Sore Losers Make Bad Medicine
By Panopticonman
THE CULTURE OF DEFEAT, an appraisal of the sociocultural similarities apparent in the American South after the aftermath of the Civil War, France after the Franco Prussian War, and Germany after WWI, is an extraordinary performance. Much more than mere sociology or social psychology, it ranges with bracing erudition and insight across the realms of intellectual history, cultural criticism, and political and economic history, synthesizing across these disciplines to elucidate its main thesis: that these "losing sides" went through nearly the same stages of national consciousness as they sought to come back from defeat, that each put forth an explanation of their failure in similar terms, and each, in the fullness of time, came back as more powerful after their defeats.
Dreamworld, scapegoating, revenge -- these are just a few of the parallel stages these defeated states went through. For instance, Germany, France, the American South, all cultivated a "dreamworld" in the immediate aftermath of their defeats, a period of time where leaders are blamed for misleading the people into a war that could not be won, a time when the defeated nation looks to the victors for recognition of their true goodness and their unfortunate victimization by a corrupt elite. In licking their wounds, new more powerful "us vs. them" discourses were created and served to bind the defeated together in seeking their redemption among nations. The Southernization of U.S. politics, for example, over the past 25 years is emblematic of how the South has indeed risen again. In the short term, it took only a few years (with the rise of the Ku Klux Klan as the enforcement arm of Southern elites) to rewrite the Reconstruction codes as Jim Crow laws and the "lawful" suppression of the African American to be de facto reinstituted against the early injunctions of the victor. As Schivelbusch points out, in a terrible irony, the Nazis looked to these codes for instruction as they planned the demonization and destruction of the Jews.

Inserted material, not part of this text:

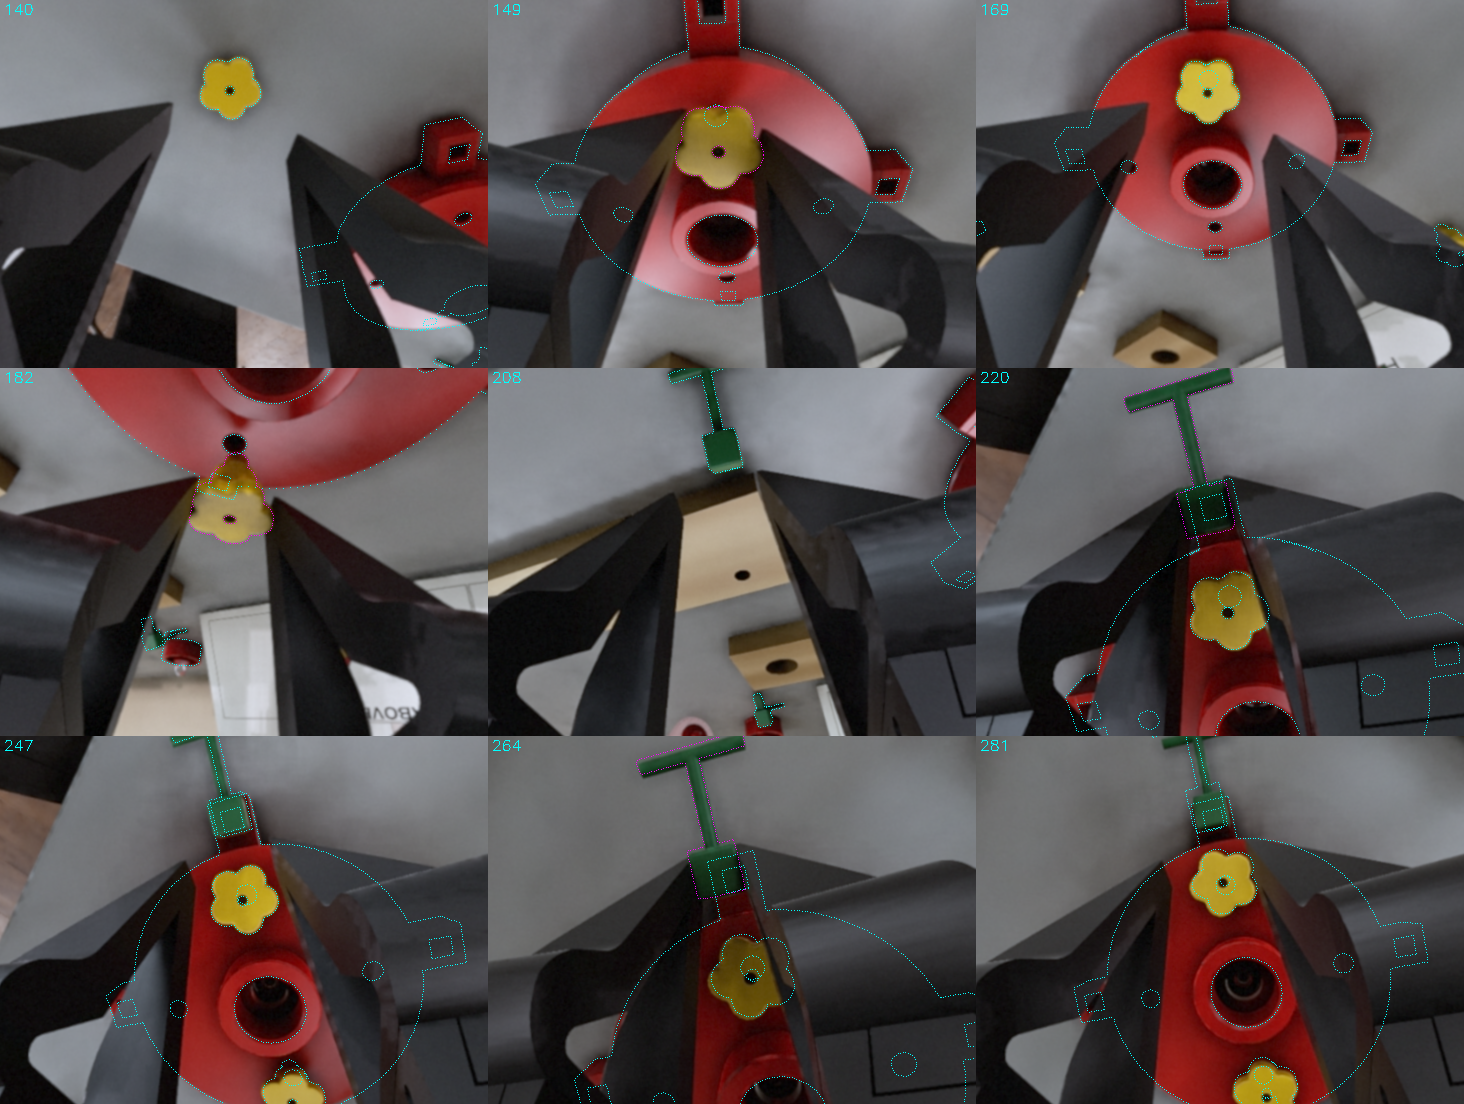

Unlike Kubler-Ross' famous (and in danger of becoming as trite and omnipresent as the 12 step program) stages of grief, nation states do not apparently move toward acceptance. In the nation state new discourses must be hammered together out of the wreckage of defeat, and new goals and national purposes must be forged out of the ashes. One assumes it is difficult to mobilize a citizenry under the banner of acceptance. Schivelbusch, to this point, interestingly, takes issue with the notion that the cycle of defeat and revenge was broken at last after the Second World War through American munificence with Japan and Germany. Schivelbusch suggests that a form of revenge has indeed been in play in the economic arena.
In his conclusion, Schivelbusch notes it is not much of a stretch to suggest that these same patterns may hold true in the wake of the current U.S. war and that a new, more virulent culture of defeat may be created in the Middle East. In less interesting and compelling fashion, other recent books suggest this has already come to pass. Importantly, what Schivelbusch does is show how Western states, too, use the same language of dreamworld and revenge, and shows how they have embarked on the same paths of retribution and domination.
0 of 0 people found the following review helpful.
Historicizing the idea of a short, "purposeful" war come ...
By CMcNeely
Historicizing the idea of a short, "purposeful" war come about during late nineteenth century cabinet diplomacy, Schivelbusch's Culture of Defeat demonstrates that war is never-ending- a plea, in effect, for world peace, and disarming criticism of the today's interventionist politics.